Hal itu disampaikan Parasurama dalam diskusi publik bertema “Menimbang Kembali RUU Keamanan dan Ketahanan Siber” yang digelar pada Jumat, 17 Oktober 2025, pukul 14.00 WIB di Sadjoe Café & Resto, Tebet, Jakarta Selatan.
Menurut Parasurama, naskah akademik RUU KKS memaknai ketahanan siber sebagai bagian dari pertahanan nasional. Padahal, dalam literatur kebijakan siber global, ketahanan dan pertahanan memiliki cakupan yang berbeda.
“Ketahanan atau resilience berfokus pada kemampuan sistem dan masyarakat dalam bertahan dan pulih dari serangan siber, sementara pertahanan (defense) berkaitan dengan strategi militer dalam melindungi aset strategis negara. Ketika keduanya disamakan, maka pendekatannya menjadi militeristik,” ujarnya.
Ia menilai, penyamaan tersebut membuat RUU KKS terlalu berorientasi pada keamanan negara (state-oriented), bukan pada perlindungan individu dan sistem sipil. “Kalau fokusnya adalah pertahanan, maka logika yang muncul adalah keamanan negara. Padahal, yang seharusnya dilindungi adalah warga dan data mereka,” kata dia.
Parasurama menambahkan, dalam tata kelola siber ideal, kebijakan keamanan siber perlu dibedakan secara tegas dari kejahatan siber dan pertahanan siber.
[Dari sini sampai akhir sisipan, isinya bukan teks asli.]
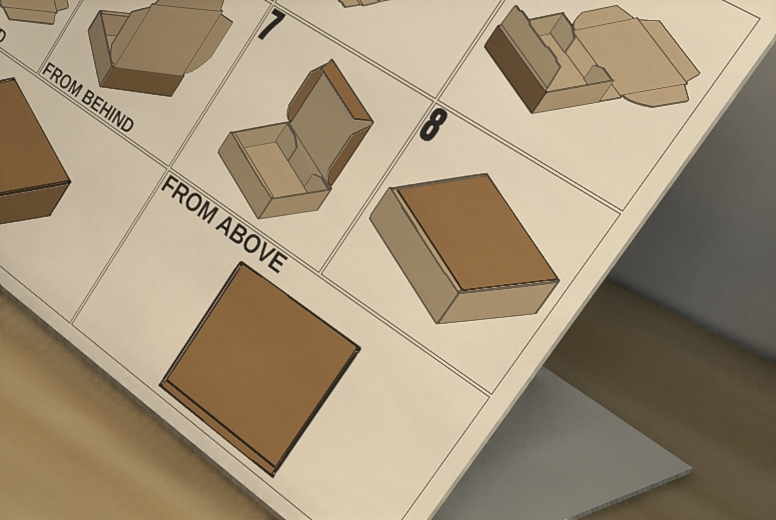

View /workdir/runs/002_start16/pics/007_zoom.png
Keamanan siber berkaitan dengan perlindungan perangkat dan jaringan dari serangan, kejahatan siber diatur melalui hukum pidana seperti UU ITE, sedangkan pertahanan siber menjadi domain militer dalam konteks ancaman strategis.
“Masalahnya, dalam RUU ini, semua konsep itu dilebur jadi satu. Ini menimbulkan risiko tumpang tindih antar-lembaga dan potensi penyalahgunaan kewenangan,” tegasnya.
Ia juga mendorong agar penyusunan RUU KKS menggunakan pendekatan yang berbasis hak asasi manusia dan melibatkan banyak pemangku kepentingan. “Kita perlu reorientasi tujuan legislasi ini agar berfokus pada perlindungan individu, bukan sekadar memperkuat pertahanan negara,” ujarnya.
Parasurama menegaskan, tanpa klarifikasi konseptual yang tegas, RUU KKS dapat menjadi dasar bagi kebijakan yang justru mengancam privasi dan kebebasan berekspresi warga. “Keamanan siber harus human-centric. Kalau yang dijaga hanya negara tapi warganya tidak aman di ruang digital, itu bukan keamanan—itu kontrol,” ujarnya menutup.
Diskusi dimoderatori oleh Nurul Izmi ini juga menghadirkan sejumlah pembicara, di antaranya Saurlin Siagian (Komisioner Komnas HAM RI), Gina Sabrina (Sekjen PBHI), Al Araf (Ketua Badan Pengurus Centra Initiative) dan Ardi Manto (Direktur Eksekutif Imparsial).